Making sure handwashing stations are stocked with soap and having plenty of hand sanitizer around may not have been high on the to-do list for some dairy farmers, but that was before COVID-19 hit.
Now, these are vital to keeping farmworkers healthy and letting them know that the farm owner is serious about the situation.
“This is a really stressful time for everyone, and people working on your dairy will be looking to you for help,” said Rich Stup, Cornell University’s ag workforce development specialist, during a webinar on COVID-19 and its effects on dairy farms.
While always important, proper cleanliness and hygiene on the farm is even more important now, especially if the farm has H-2A workers and they must provide housing for workers.
“The reality is if you own the housing and are providing it, you are responsible for maintaining and managing it,” Stup said. “This is the time to make sure the housing is being cleaned and that the workplace is being cleaned.”
Stup said farmers should set up regular cleaning schedules with assigned responsibilities for workers. The Centers for Disease Control and Prevention, the Occupational Safety and Health Administration, and the Cornell Agricultural Workforce Development program have resources for cleaning and disinfecting the workplace and workplace housing.
Don’t ‘tough it out’
While most farmers when they get sick would rather work through it to get things done, COVID-19 is a different animal.
“All recommendations call for sick people to stay home,” Stup said. “This is not a good time to tough it out. If you're sick, stay home and deal with it. You can turn an individual problem into a workforce disaster in a hurry.”

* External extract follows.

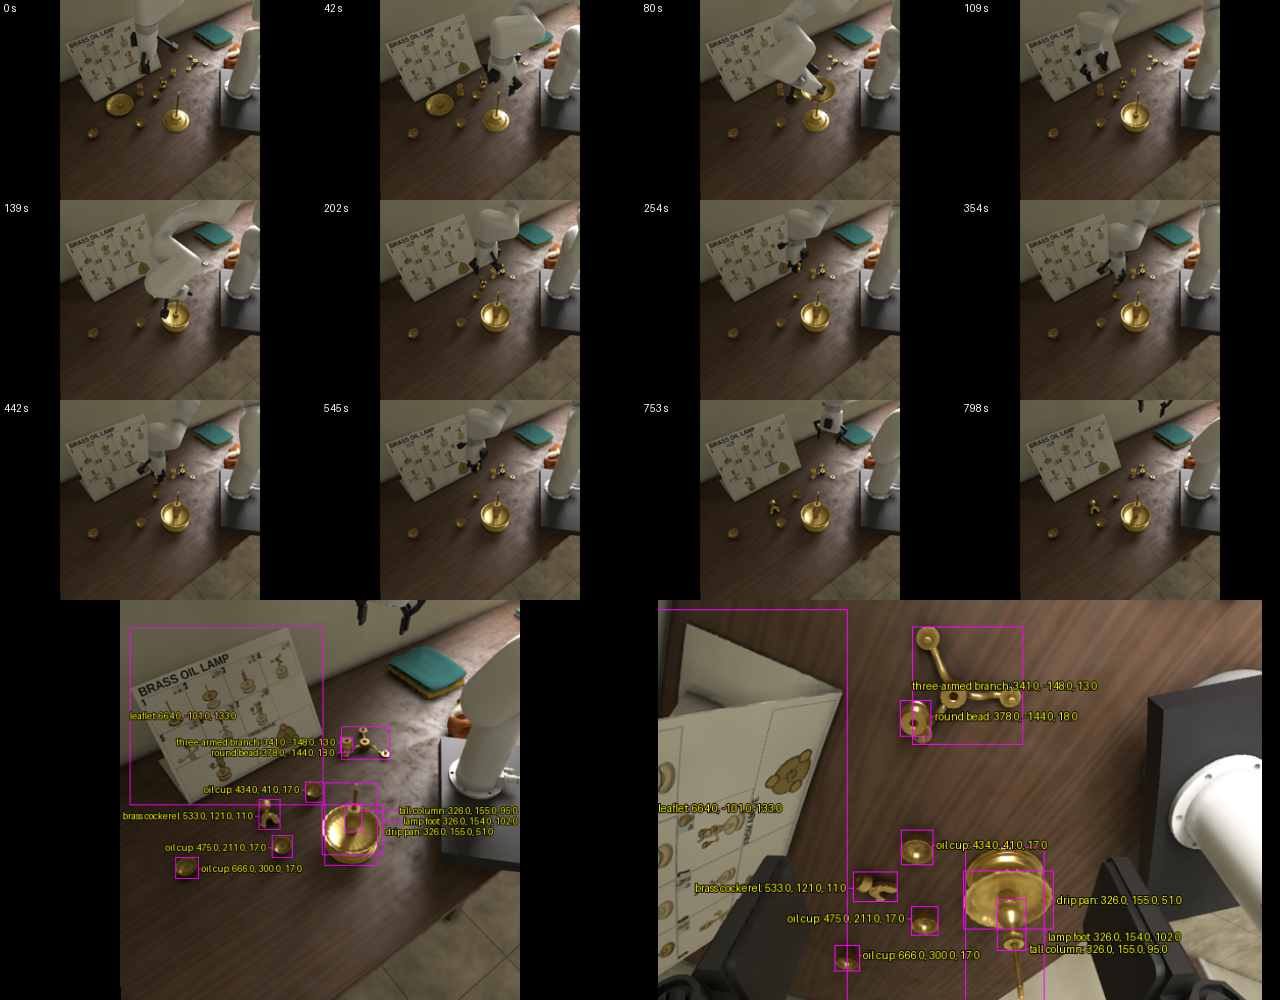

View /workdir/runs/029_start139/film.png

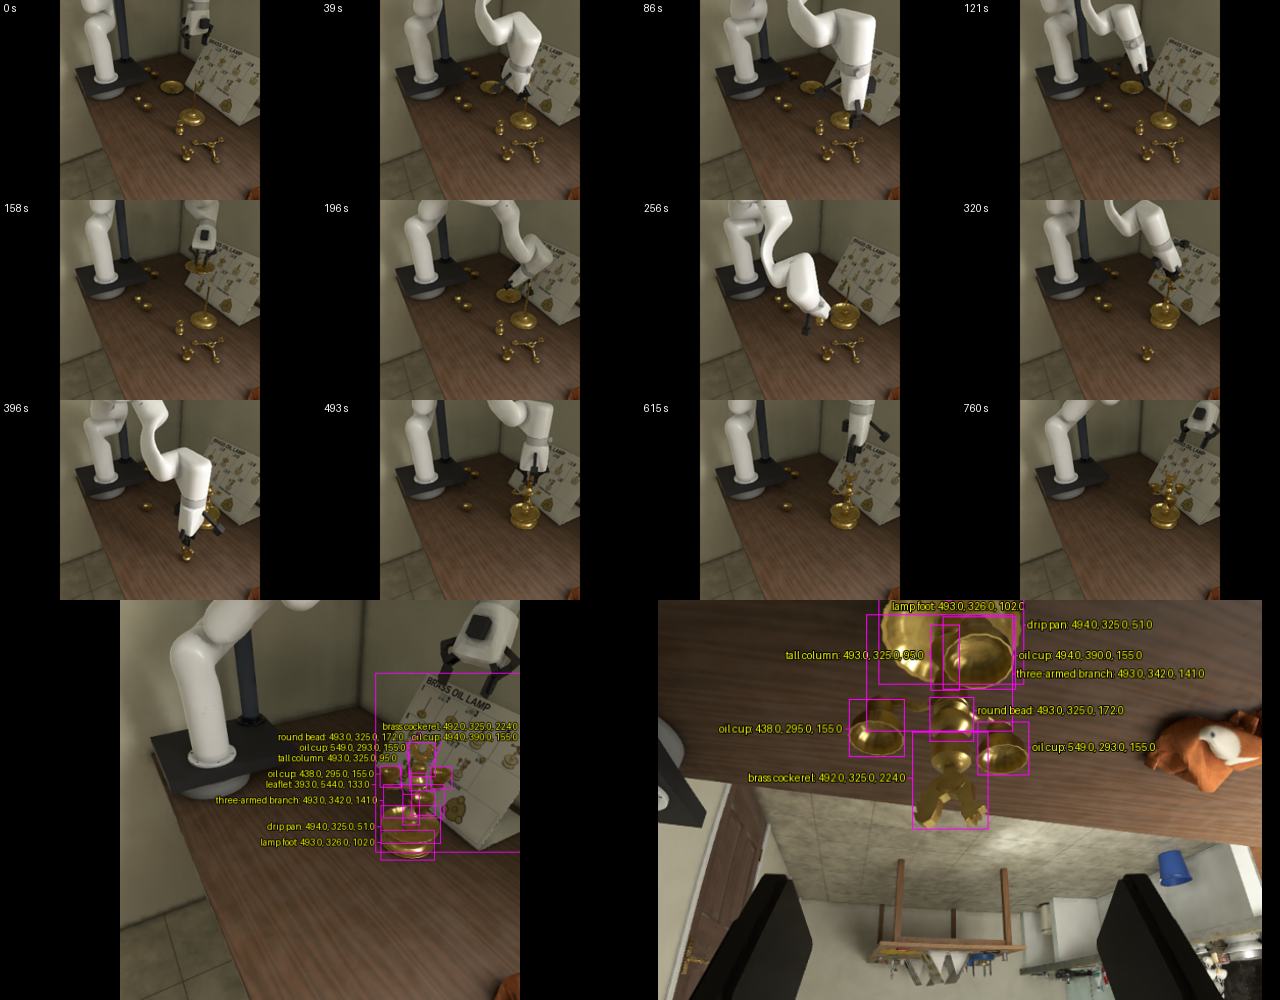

The government has approved new paid sick leave requirements for COVID-19, including expanding, at least temporarily, the Family and Medical Leave Act (FMLA) for businesses with 500 or fewer employees, though small businesses with 50 or less employees are exempt if it “jeopardizes the business.”
The expanded FMLA provides 12 weeks of job-protected leave. The first 10 days an employee can use accrued sick or vacation pay; after 10 days, the employer is required to pay full-time employees two-thirds of their regular wage.
Businesses with 25 or more employees must hold the same job or an equivalent job for an employee who is out on emergency FMLA; however, businesses with 25 or less employees are excluded if the employee’s position is no longer available due to an “economic downturn” or other circumstances stemming from the current COVID-19 situation.
New York Farm Bureau’s website has a summary of the FMLA and sick leave changes, as well as available tax credits for employers to help them defray the cost. Cornell Workforce Development has a summary of New York-specific sick leave rules available online.
Keeping distance from others
Stup said that isolating a sick employee, especially one that must be housed on the farm, should be part of a farm’s crisis management plan.
He said that farm owners should think about possible places to put a sick employee, including an unused or available house, or even an RV.
Rob Lynch, dairy herd health and management specialist with Cornell’s Pro-Dairy program, said farmers should minimize face-to-face interactions with delivery people, technicians or anyone else who regularly visits the farm.
Postponing staff meetings is a good idea, he said.
Farmers should also create a visitor log to record the names of people who have visited, where they have gone while on the farm and whom they have visited with. This will enable traceback of anyone who has been contact with someone who is sick.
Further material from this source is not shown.